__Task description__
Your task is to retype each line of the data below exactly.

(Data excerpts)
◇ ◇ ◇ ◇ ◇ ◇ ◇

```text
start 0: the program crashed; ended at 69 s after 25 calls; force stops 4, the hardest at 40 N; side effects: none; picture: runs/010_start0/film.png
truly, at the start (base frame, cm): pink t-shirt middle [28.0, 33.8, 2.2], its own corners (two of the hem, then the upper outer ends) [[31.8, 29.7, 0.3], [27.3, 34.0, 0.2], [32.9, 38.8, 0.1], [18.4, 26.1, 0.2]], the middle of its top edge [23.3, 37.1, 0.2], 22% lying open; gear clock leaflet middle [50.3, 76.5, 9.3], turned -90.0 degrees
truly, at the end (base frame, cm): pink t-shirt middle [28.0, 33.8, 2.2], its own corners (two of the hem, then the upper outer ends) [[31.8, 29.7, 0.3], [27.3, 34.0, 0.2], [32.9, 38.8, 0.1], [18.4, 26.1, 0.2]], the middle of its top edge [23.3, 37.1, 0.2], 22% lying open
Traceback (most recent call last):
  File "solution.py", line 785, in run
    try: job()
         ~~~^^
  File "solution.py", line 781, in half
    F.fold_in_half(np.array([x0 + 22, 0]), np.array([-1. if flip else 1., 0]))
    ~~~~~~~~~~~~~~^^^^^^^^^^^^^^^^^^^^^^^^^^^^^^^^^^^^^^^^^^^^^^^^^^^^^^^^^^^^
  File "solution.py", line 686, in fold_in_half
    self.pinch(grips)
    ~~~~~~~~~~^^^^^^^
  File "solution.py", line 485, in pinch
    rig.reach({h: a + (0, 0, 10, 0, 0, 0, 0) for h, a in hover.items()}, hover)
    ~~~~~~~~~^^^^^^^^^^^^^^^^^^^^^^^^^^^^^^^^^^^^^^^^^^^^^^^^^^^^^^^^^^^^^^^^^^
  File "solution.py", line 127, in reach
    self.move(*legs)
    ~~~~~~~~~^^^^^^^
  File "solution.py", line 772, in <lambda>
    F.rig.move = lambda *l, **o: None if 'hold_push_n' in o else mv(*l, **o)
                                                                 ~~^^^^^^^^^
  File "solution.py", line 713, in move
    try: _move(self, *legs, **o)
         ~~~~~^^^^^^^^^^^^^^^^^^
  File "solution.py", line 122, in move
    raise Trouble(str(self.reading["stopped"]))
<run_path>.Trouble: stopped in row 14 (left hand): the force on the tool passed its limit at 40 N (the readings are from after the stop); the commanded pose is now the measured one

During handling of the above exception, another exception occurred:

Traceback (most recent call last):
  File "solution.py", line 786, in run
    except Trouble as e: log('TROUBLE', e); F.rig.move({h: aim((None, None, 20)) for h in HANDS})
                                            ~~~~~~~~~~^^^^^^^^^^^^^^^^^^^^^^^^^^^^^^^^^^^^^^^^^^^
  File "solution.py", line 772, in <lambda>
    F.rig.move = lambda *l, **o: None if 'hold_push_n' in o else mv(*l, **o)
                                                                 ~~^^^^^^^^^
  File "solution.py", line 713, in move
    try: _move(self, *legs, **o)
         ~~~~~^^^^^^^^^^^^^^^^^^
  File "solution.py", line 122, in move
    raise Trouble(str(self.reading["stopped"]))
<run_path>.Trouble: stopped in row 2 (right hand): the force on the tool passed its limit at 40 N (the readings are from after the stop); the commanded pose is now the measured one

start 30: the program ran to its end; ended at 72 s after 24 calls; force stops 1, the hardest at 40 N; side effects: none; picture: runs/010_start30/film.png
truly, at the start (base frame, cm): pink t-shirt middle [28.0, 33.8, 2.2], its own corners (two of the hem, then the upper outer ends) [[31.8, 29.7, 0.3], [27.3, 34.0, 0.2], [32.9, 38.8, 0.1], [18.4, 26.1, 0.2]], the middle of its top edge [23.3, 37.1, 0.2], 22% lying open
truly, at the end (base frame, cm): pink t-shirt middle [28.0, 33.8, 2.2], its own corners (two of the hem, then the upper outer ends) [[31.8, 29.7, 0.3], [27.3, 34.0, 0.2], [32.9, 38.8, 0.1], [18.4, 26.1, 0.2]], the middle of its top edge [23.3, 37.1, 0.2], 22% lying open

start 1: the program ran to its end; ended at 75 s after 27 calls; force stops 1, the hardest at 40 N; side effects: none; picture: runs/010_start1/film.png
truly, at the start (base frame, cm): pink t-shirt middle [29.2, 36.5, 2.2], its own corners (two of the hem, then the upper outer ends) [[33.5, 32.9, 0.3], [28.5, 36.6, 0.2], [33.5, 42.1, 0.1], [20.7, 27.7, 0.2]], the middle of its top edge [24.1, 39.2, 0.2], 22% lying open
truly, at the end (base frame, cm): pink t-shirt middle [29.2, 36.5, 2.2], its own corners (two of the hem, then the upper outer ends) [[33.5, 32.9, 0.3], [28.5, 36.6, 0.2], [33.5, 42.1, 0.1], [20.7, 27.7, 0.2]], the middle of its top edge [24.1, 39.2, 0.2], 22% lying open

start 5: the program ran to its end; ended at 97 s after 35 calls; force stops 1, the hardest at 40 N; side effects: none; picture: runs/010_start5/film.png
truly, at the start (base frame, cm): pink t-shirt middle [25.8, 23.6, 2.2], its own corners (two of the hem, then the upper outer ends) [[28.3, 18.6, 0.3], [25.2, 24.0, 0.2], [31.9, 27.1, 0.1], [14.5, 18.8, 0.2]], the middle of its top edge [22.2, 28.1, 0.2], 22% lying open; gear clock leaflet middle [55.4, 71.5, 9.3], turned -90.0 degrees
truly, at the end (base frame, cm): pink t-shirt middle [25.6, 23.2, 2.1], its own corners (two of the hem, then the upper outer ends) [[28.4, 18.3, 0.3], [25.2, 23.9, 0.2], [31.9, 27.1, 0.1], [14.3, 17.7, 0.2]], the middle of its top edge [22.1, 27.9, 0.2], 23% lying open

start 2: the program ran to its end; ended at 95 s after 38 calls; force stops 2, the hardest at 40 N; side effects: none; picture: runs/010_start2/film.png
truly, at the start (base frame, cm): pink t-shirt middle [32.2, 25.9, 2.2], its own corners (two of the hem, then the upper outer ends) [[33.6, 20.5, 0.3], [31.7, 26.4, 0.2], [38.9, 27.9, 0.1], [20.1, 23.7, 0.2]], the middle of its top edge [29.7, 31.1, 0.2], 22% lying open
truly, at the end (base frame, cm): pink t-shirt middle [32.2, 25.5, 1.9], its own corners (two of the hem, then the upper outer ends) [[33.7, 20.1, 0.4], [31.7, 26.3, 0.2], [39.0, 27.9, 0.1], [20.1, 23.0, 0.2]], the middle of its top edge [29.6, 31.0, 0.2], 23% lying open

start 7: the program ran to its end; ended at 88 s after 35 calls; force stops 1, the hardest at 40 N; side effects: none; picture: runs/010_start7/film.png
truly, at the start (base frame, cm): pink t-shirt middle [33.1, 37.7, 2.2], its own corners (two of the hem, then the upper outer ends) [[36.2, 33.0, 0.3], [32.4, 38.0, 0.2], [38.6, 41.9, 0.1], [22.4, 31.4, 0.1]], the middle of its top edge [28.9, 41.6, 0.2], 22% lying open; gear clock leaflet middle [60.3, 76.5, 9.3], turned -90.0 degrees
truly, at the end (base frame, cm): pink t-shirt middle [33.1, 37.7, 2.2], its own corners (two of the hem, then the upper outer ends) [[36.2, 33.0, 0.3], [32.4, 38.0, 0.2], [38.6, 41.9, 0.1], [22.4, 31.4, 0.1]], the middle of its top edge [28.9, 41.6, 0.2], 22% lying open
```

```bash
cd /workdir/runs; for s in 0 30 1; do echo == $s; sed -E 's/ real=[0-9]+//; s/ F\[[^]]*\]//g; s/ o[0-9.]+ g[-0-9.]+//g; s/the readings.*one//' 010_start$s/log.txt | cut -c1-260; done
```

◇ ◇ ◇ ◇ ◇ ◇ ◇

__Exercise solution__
```text
start 0: the program crashed; ended at 69 s after 25 calls; force stops 4, the hardest at 40 N; side effects: none; picture: runs/010_start0/film.png
truly, at the start (base frame, cm): pink t-shirt middle [28.0, 33.8, 2.2], its own corners (two of the hem, then the upper outer ends) [[31.8, 29.7, 0.3], [27.3, 34.0, 0.2], [32.9, 38.8, 0.1], [18.4, 26.1, 0.2]], the middle of its top edge [23.3, 37.1, 0.2], 22% lying open; gear clock leaflet middle [50.3, 76.5, 9.3], turned -90.0 degrees
truly, at the end (base frame, cm): pink t-shirt middle [28.0, 33.8, 2.2], its own corners (two of the hem, then the upper outer ends) [[31.8, 29.7, 0.3], [27.3, 34.0, 0.2], [32.9, 38.8, 0.1], [18.4, 26.1, 0.2]], the middle of its top edge [23.3, 37.1, 0.2], 22% lying open
Traceback (most recent call last):
  File "solution.py", line 785, in run
    try: job()
         ~~~^^
  File "solution.py", line 781, in half
    F.fold_in_half(np.array([x0 + 22, 0]), np.array([-1. if flip else 1., 0]))
    ~~~~~~~~~~~~~~^^^^^^^^^^^^^^^^^^^^^^^^^^^^^^^^^^^^^^^^^^^^^^^^^^^^^^^^^^^^
  File "solution.py", line 686, in fold_in_half
    self.pinch(grips)
    ~~~~~~~~~~^^^^^^^
  File "solution.py", line 485, in pinch
    rig.reach({h: a + (0, 0, 10, 0, 0, 0, 0) for h, a in hover.items()}, hover)
    ~~~~~~~~~^^^^^^^^^^^^^^^^^^^^^^^^^^^^^^^^^^^^^^^^^^^^^^^^^^^^^^^^^^^^^^^^^^
  File "solution.py", line 127, in reach
    self.move(*legs)
    ~~~~~~~~~^^^^^^^
  File "solution.py", line 772, in <lambda>
    F.rig.move = lambda *l, **o: None if 'hold_push_n' in o else mv(*l, **o)
                                                                 ~~^^^^^^^^^
  File "solution.py", line 713, in move
    try: _move(self, *legs, **o)
         ~~~~~^^^^^^^^^^^^^^^^^^
  File "solution.py", line 122, in move
    raise Trouble(str(self.reading["stopped"]))
<run_path>.Trouble: stopped in row 14 (left hand): the force on the tool passed its limit at 40 N (the readings are from after the stop); the commanded pose is now the measured one

During handling of the above exception, another exception occurred:

Traceback (most recent call last):
  File "solution.py", line 786, in run
    except Trouble as e: log('TROUBLE', e); F.rig.move({h: aim((None, None, 20)) for h in HANDS})
                                            ~~~~~~~~~~^^^^^^^^^^^^^^^^^^^^^^^^^^^^^^^^^^^^^^^^^^^
  File "solution.py", line 772, in <lambda>
    F.rig.move = lambda *l, **o: None if 'hold_push_n' in o else mv(*l, **o)
                                                                 ~~^^^^^^^^^
  File "solution.py", line 713, in move
    try: _move(self, *legs, **o)
         ~~~~~^^^^^^^^^^^^^^^^^^
  File "solution.py", line 122, in move
    raise Trouble(str(self.reading["stopped"]))
<run_path>.Trouble: stopped in row 2 (right hand): the force on the tool passed its limit at 40 N (the readings are from after the stop); the commanded pose is now the measured one

start 30: the program ran to its end; ended at 72 s after 24 calls; force stops 1, the hardest at 40 N; side effects: none; picture: runs/010_start30/film.png
truly, at the start (base frame, cm): pink t-shirt middle [28.0, 33.8, 2.2], its own corners (two of the hem, then the upper outer ends) [[31.8, 29.7, 0.3], [27.3, 34.0, 0.2], [32.9, 38.8, 0.1], [18.4, 26.1, 0.2]], the middle of its top edge [23.3, 37.1, 0.2], 22% lying open
truly, at the end (base frame, cm): pink t-shirt middle [28.0, 33.8, 2.2], its own corners (two of the hem, then the upper outer ends) [[31.8, 29.7, 0.3], [27.3, 34.0, 0.2], [32.9, 38.8, 0.1], [18.4, 26.1, 0.2]], the middle of its top edge [23.3, 37.1, 0.2], 22% lying open

start 1: the program ran to its end; ended at 75 s after 27 calls; force stops 1, the hardest at 40 N; side effects: none; picture: runs/010_start1/film.png
truly, at the start (base frame, cm): pink t-shirt middle [29.2, 36.5, 2.2], its own corners (two of the hem, then the upper outer ends) [[33.5, 32.9, 0.3], [28.5, 36.6, 0.2], [33.5, 42.1, 0.1], [20.7, 27.7, 0.2]], the middle of its top edge [24.1, 39.2, 0.2], 22% lying open
truly, at the end (base frame, cm): pink t-shirt middle [29.2, 36.5, 2.2], its own corners (two of the hem, then the upper outer ends) [[33.5, 32.9, 0.3], [28.5, 36.6, 0.2], [33.5, 42.1, 0.1], [20.7, 27.7, 0.2]], the middle of its top edge [24.1, 39.2, 0.2], 22% lying open

start 5: the program ran to its end; ended at 97 s after 35 calls; force stops 1, the hardest at 40 N; side effects: none; picture: runs/010_start5/film.png
truly, at the start (base frame, cm): pink t-shirt middle [25.8, 23.6, 2.2], its own corners (two of the hem, then the upper outer ends) [[28.3, 18.6, 0.3], [25.2, 24.0, 0.2], [31.9, 27.1, 0.1], [14.5, 18.8, 0.2]], the middle of its top edge [22.2, 28.1, 0.2], 22% lying open; gear clock leaflet middle [55.4, 71.5, 9.3], turned -90.0 degrees
truly, at the end (base frame, cm): pink t-shirt middle [25.6, 23.2, 2.1], its own corners (two of the hem, then the upper outer ends) [[28.4, 18.3, 0.3], [25.2, 23.9, 0.2], [31.9, 27.1, 0.1], [14.3, 17.7, 0.2]], the middle of its top edge [22.1, 27.9, 0.2], 23% lying open

start 2: the program ran to its end; ended at 95 s after 38 calls; force stops 2, the hardest at 40 N; side effects: none; picture: runs/010_start2/film.png
truly, at the start (base frame, cm): pink t-shirt middle [32.2, 25.9, 2.2], its own corners (two of the hem, then the upper outer ends) [[33.6, 20.5, 0.3], [31.7, 26.4, 0.2], [38.9, 27.9, 0.1], [20.1, 23.7, 0.2]], the middle of its top edge [29.7, 31.1, 0.2], 22% lying open
truly, at the end (base frame, cm): pink t-shirt middle [32.2, 25.5, 1.9], its own corners (two of the hem, then the upper outer ends) [[33.7, 20.1, 0.4], [31.7, 26.3, 0.2], [39.0, 27.9, 0.1], [20.1, 23.0, 0.2]], the middle of its top edge [29.6, 31.0, 0.2], 23% lying open

start 7: the program ran to its end; ended at 88 s after 35 calls; force stops 1, the hardest at 40 N; side effects: none; picture: runs/010_start7/film.png
truly, at the start (base frame, cm): pink t-shirt middle [33.1, 37.7, 2.2], its own corners (two of the hem, then the upper outer ends) [[36.2, 33.0, 0.3], [32.4, 38.0, 0.2], [38.6, 41.9, 0.1], [22.4, 31.4, 0.1]], the middle of its top edge [28.9, 41.6, 0.2], 22% lying open; gear clock leaflet middle [60.3, 76.5, 9.3], turned -90.0 degrees
truly, at the end (base frame, cm): pink t-shirt middle [33.1, 37.7, 2.2], its own corners (two of the hem, then the upper outer ends) [[36.2, 33.0, 0.3], [32.4, 38.0, 0.2], [38.6, 41.9, 0.1], [22.4, 31.4, 0.1]], the middle of its top edge [28.9, 41.6, 0.2], 22% lying open
```

```bash
cd /workdir/runs; for s in 0 30 1; do echo == $s; sed -E 's/ real=[0-9]+//; s/ F\[[^]]*\]//g; s/ o[0-9.]+ g[-0-9.]+//g; s/the readings.*one//' 010_start$s/log.txt | cut -c1-260; done
```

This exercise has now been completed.